Kemdiktisaintek Perkuat Riset Industri Lewat Kemitraan Strategis Indonesia-Jepang
Kementerian Pendidikan Tinggi, Sains, dan Teknologi (Kemdiktisaintek) mempererat kemitraan riset industri dengan Jepang, melibatkan NEDO dan Toyota, untuk mendorong proyek kolaboratif yang berdampak. Inisiatif Kemdiktisaintek Riset Industri ini diharapkan
Kementerian Pendidikan Tinggi, Sains, dan Teknologi (Kemdiktisaintek) mengambil langkah strategis untuk memperkuat kemitraan riset dan industri antara Indonesia dan Jepang. Inisiatif ini diwujudkan melalui diskusi penting yang melibatkan New Energy and Industrial Technology Development Organization (NEDO) Jepang dan raksasa otomotif Toyota, bertempat di Institut Teknologi Bandung (ITB) beberapa waktu lalu.
Pertemuan ini secara khusus diarahkan untuk mendorong lahirnya proyek-proyek percontohan kolaboratif yang terfokus dan memiliki dampak nyata. Kolaborasi ini diharapkan dapat mempercepat implementasi hasil riset menjadi solusi konkret bagi tantangan industri.
Pemerintah Indonesia menargetkan peluncuran sejumlah proyek kunci dalam waktu yang relatif singkat. Hal ini akan memanfaatkan kapasitas terbaik dari institusi riset dan industri baik di Indonesia maupun di Jepang.
Mempercepat Kolaborasi Riset Industri Indonesia-Jepang
Direktur Jenderal Riset dan Pengembangan Kemdiktisaintek, Fauzan Adziman, menegaskan peran kementerian dalam mempercepat kolaborasi ini. Ia menyatakan bahwa dukungan kebijakan dan program sangat krusial agar hasil riset dapat segera diimplementasikan dan memberikan dampak luas bagi masyarakat.
Dirjen Fauzan juga menekankan pentingnya membangun kemitraan Indonesia-Jepang dalam kerangka jangka panjang. Visi ini sejalan dengan penguatan ekosistem riset dan inovasi hingga satu dekade ke depan.
Fokus kerja sama Kemdiktisaintek Riset Industri ini diarahkan pada bidang-bidang strategis, termasuk biofuel dan teknologi berkelanjutan. Bidang-bidang ini sangat selaras dengan prioritas riset yang tengah dijalankan oleh NEDO saat ini.
Inovasi Energi Berkelanjutan Melalui Kemitraan Multisektoral
Rektor ITB, Tatacipta Dirgantara, menjelaskan bahwa kolaborasi Indonesia-Jepang ini berakar dari kerja sama akademik jangka panjang yang kini diperkuat dengan riset berkelanjutan. Hal ini menunjukkan evolusi hubungan dari pertukaran ilmu pengetahuan menjadi pengembangan teknologi aplikatif.
Sebagai contoh konkret, Tatacipta menyebutkan pengembangan pabrik katalis biofuel bersama Pertamina.
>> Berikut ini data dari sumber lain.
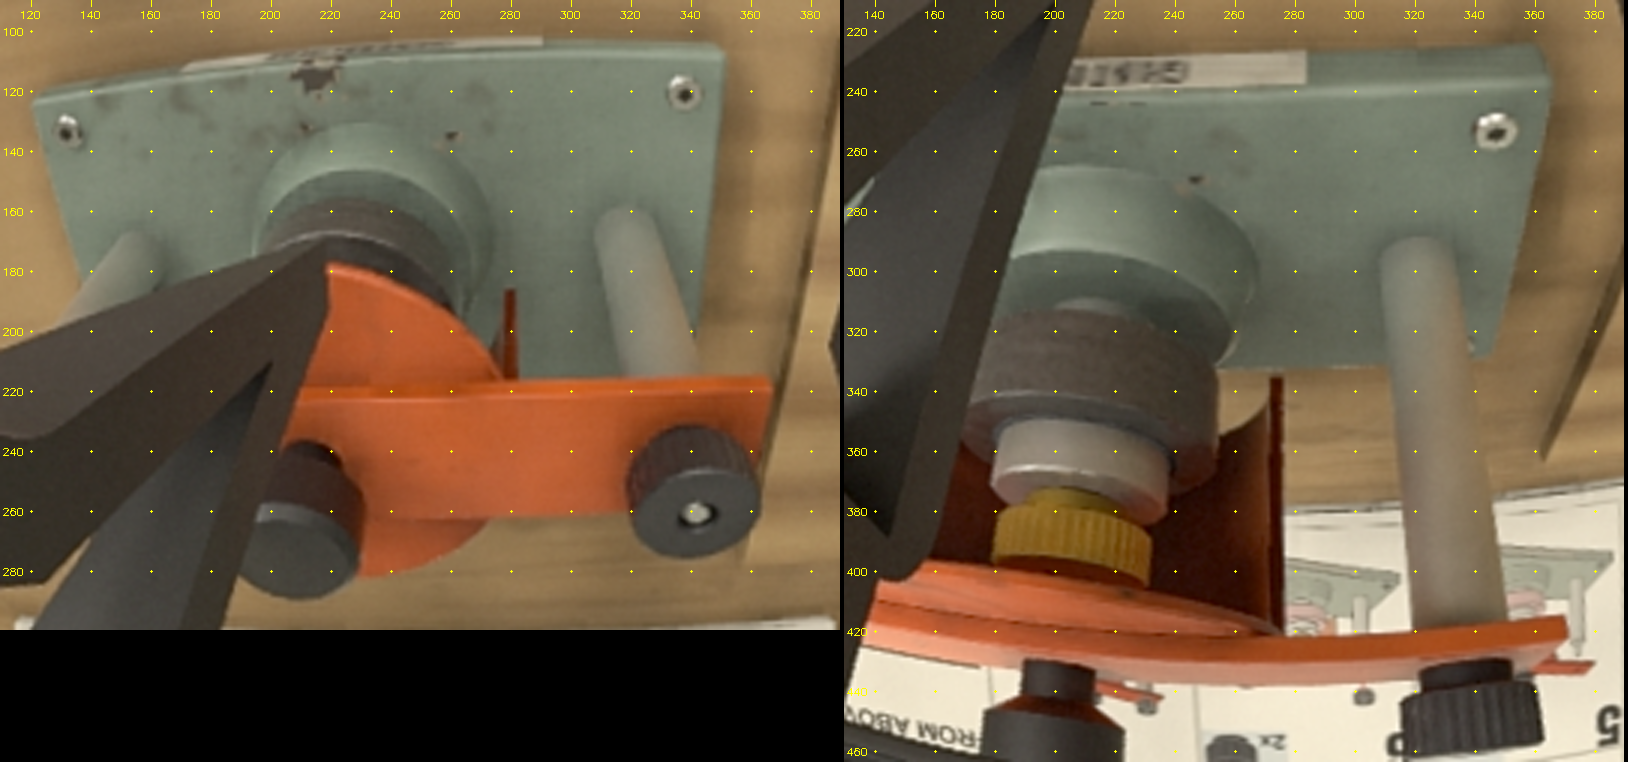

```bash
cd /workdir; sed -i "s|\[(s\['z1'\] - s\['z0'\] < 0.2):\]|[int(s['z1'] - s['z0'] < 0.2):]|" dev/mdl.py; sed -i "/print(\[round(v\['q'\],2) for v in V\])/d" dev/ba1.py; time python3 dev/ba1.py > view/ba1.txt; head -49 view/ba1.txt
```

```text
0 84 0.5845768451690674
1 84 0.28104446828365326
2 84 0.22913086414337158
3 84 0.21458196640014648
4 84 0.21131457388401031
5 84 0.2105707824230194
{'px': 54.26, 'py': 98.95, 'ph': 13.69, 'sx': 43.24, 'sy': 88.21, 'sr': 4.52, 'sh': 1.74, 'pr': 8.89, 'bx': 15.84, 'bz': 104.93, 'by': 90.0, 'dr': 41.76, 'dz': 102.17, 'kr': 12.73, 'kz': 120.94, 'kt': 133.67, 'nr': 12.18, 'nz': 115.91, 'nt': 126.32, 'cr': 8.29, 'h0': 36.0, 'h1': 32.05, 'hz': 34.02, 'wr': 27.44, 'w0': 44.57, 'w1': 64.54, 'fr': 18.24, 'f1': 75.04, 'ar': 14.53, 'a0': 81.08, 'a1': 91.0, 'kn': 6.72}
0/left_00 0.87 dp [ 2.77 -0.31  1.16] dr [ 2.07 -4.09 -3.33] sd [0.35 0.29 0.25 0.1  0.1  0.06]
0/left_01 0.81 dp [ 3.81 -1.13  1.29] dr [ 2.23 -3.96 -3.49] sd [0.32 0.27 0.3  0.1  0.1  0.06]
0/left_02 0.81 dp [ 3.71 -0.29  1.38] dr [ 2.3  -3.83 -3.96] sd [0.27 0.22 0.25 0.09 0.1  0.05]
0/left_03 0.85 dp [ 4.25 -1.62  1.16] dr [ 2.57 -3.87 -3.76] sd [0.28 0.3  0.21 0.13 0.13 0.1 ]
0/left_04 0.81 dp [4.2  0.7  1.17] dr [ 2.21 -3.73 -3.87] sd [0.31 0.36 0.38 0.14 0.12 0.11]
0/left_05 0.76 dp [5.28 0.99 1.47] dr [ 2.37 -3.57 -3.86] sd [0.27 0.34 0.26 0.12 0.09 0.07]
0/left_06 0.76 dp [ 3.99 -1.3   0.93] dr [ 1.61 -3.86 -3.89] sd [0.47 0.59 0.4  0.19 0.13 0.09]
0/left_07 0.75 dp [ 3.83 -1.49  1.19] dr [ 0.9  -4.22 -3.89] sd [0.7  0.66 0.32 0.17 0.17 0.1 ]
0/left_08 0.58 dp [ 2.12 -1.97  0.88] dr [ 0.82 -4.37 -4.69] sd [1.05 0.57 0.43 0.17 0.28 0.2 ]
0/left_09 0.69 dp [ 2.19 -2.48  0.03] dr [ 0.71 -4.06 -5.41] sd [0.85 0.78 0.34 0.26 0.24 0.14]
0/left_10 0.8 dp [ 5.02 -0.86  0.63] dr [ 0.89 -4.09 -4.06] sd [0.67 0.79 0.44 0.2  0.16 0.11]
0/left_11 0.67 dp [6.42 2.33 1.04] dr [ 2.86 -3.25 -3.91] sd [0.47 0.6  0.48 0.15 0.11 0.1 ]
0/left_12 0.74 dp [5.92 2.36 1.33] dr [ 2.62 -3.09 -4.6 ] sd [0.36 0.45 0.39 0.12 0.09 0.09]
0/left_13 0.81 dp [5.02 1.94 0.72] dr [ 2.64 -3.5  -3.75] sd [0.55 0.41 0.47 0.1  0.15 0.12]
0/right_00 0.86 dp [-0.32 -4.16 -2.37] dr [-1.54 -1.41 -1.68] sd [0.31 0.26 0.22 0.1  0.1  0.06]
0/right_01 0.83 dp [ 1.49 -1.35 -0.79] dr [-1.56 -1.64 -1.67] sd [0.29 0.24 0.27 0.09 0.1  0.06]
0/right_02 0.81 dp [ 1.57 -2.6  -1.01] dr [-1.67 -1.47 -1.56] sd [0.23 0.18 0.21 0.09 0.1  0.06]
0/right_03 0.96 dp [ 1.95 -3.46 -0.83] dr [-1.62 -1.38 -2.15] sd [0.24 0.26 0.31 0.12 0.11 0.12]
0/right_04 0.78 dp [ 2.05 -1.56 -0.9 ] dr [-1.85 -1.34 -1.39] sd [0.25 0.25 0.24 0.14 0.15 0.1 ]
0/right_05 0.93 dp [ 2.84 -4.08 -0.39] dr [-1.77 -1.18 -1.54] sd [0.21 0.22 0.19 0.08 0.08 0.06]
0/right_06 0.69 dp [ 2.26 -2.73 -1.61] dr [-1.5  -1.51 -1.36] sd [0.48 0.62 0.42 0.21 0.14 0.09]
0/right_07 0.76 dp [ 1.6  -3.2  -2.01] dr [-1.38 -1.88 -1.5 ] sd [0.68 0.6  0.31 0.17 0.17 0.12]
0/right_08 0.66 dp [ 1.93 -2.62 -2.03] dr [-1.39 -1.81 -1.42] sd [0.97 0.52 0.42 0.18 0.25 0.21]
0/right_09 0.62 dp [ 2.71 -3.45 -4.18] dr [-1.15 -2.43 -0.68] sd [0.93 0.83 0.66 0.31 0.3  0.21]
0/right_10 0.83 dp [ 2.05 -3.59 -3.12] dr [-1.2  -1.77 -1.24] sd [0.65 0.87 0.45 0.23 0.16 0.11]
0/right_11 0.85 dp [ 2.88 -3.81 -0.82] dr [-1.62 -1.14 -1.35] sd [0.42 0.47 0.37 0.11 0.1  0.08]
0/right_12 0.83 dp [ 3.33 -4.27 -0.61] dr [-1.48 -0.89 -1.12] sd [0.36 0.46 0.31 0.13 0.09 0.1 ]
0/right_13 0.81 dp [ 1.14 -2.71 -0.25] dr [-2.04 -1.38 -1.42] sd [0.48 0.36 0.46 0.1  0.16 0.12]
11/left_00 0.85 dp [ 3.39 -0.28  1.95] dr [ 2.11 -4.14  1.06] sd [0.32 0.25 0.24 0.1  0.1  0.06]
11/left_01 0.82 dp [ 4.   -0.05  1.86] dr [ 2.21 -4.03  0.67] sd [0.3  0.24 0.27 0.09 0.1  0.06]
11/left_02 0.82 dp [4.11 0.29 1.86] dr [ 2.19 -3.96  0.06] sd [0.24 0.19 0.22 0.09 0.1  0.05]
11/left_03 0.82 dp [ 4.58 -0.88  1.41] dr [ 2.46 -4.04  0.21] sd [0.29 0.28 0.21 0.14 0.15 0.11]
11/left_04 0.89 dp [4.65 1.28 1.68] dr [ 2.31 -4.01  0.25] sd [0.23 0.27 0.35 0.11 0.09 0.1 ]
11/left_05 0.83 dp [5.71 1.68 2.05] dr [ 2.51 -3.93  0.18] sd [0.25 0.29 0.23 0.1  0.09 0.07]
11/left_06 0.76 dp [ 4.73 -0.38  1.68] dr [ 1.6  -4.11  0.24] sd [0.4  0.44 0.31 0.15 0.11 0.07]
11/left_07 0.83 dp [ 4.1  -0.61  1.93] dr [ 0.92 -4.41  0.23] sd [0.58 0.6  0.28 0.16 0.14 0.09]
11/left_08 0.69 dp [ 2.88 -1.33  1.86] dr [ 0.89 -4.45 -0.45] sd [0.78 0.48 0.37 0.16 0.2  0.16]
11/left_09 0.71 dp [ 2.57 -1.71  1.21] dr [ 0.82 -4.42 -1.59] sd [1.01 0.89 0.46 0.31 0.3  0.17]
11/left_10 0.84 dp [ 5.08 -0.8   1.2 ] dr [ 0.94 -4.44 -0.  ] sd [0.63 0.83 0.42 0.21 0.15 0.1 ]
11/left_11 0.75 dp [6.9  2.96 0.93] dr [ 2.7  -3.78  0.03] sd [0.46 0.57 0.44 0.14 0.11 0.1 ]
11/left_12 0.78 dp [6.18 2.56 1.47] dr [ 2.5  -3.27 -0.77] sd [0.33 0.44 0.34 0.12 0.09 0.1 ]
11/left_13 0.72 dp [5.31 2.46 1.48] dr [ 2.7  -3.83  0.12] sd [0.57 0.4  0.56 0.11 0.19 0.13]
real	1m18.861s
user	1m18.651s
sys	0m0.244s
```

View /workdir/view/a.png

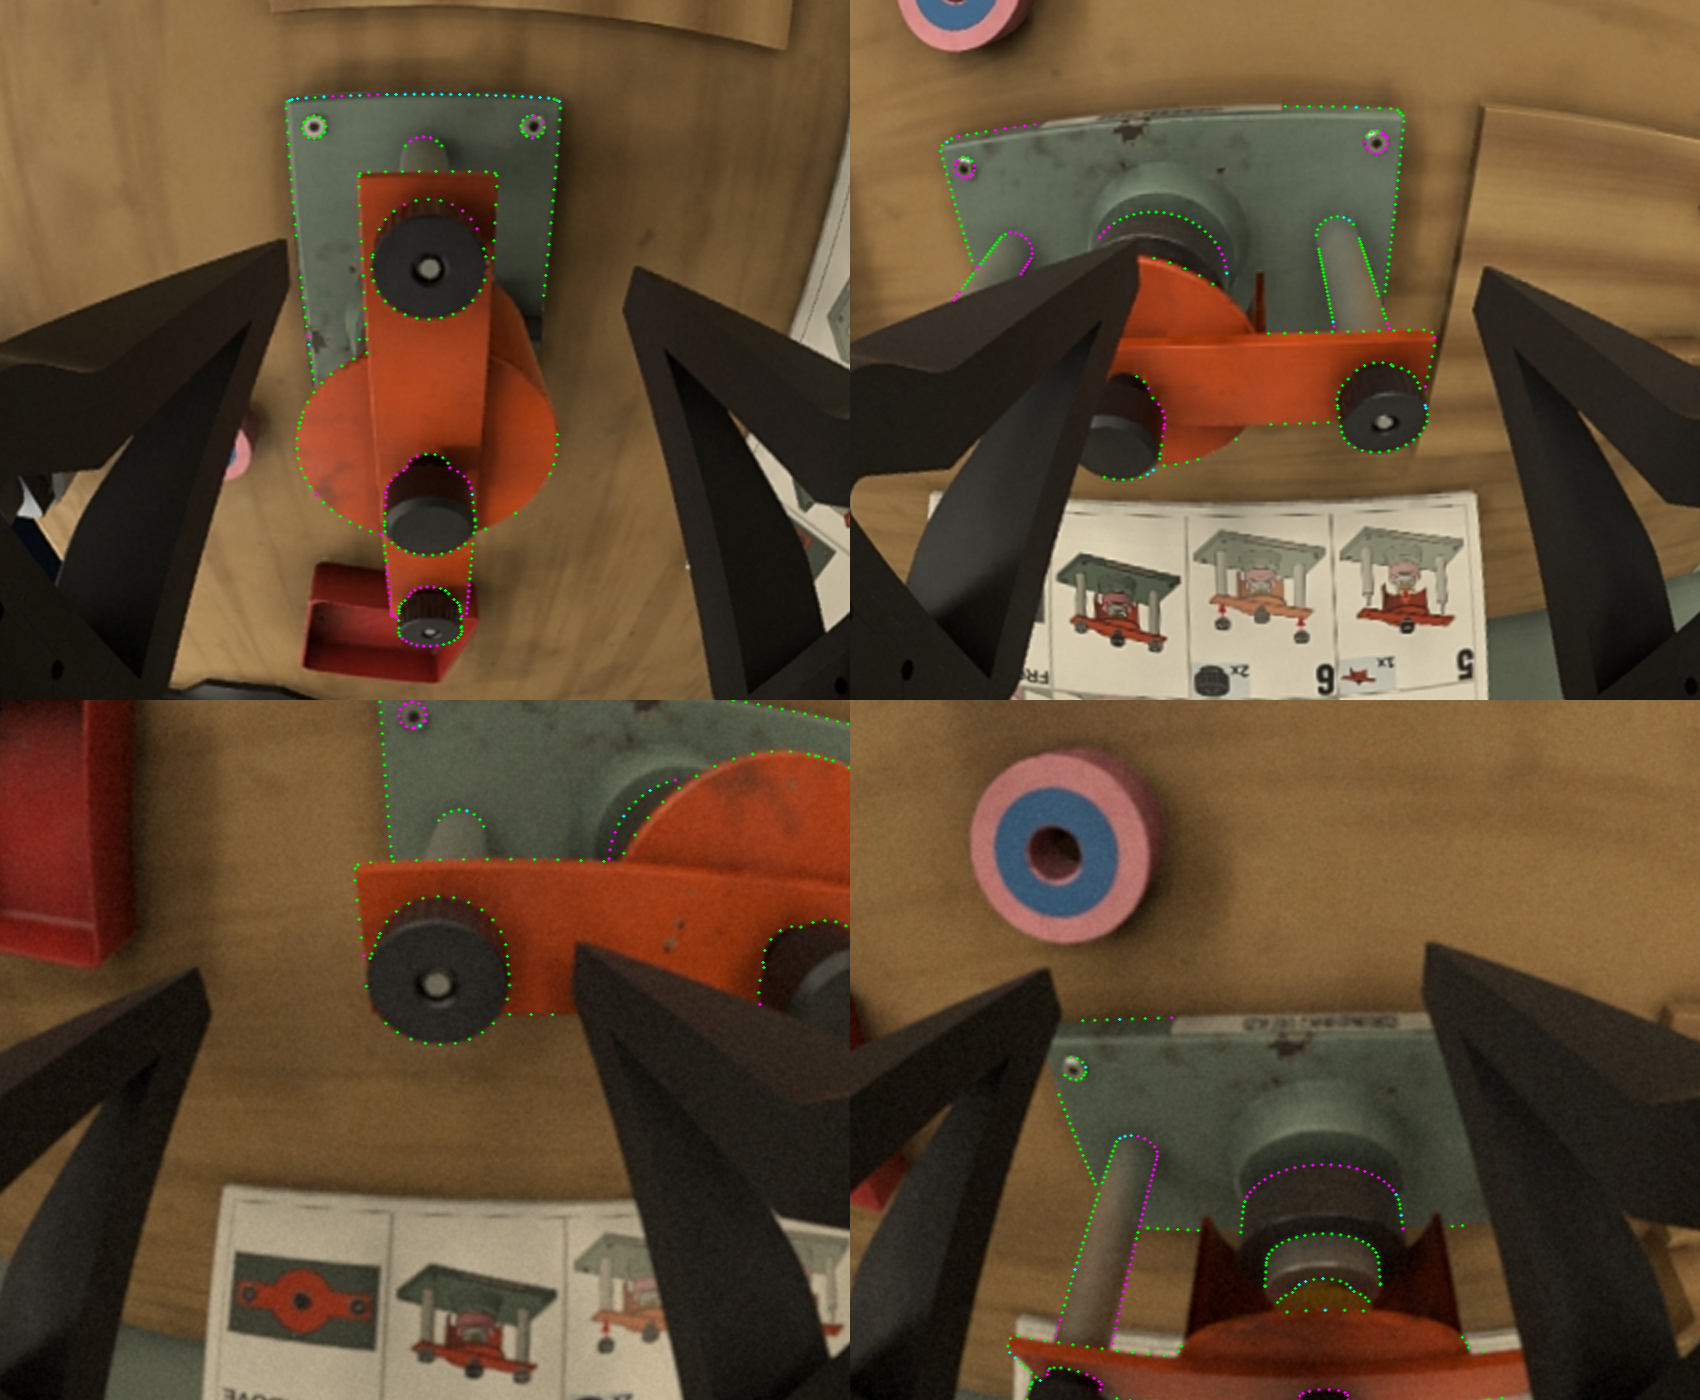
Proyek ini merupakan wujud nyata dari riset yang berorientasi pada implementasi dan kebutuhan energi masa depan.
Ia menambahkan bahwa energi ramah lingkungan merupakan arah pengembangan energi global yang tidak bisa dihindari. Kolaborasi lintas negara, industri, perguruan tinggi, serta pemerintah menjadi kunci utama agar riset dapat memberikan manfaat nyata bagi generasi mendatang.
Komitmen Jepang dan Masa Depan Riset Bersama
Direktur Eksekutif NEDO, Kikuo Kishimoto, menilai pertemuan ini sangat produktif. Ia menegaskan komitmen Jepang untuk berbagi pengetahuan teknologi guna mendukung pembangunan Indonesia.
Kishimoto juga menyatakan keinginan untuk membangun kolaborasi dua arah yang berkelanjutan dan berdampak positif bagi kedua negara. Ini bukan hanya tentang transfer teknologi, melainkan pertumbuhan bersama dalam menghadapi tantangan masa depan.
Sebagai bagian dari rangkaian kegiatan, delegasi juga melakukan kunjungan ke sejumlah fasilitas riset dan laboratorium di lingkungan ITB. Kunjungan ini bertujuan untuk melihat secara langsung kapasitas infrastruktur, aktivitas penelitian, serta dukungan ekosistem riset dalam pengembangan dan hilirisasi inovasi sains dan teknologi.
Forum ini secara keseluruhan difokuskan untuk mempercepat kolaborasi riset yang lebih aplikatif di bidang biofuel dan energi berkelanjutan. Hal ini sangat sejalan dengan agenda transisi energi dan penguatan daya saing industri nasional.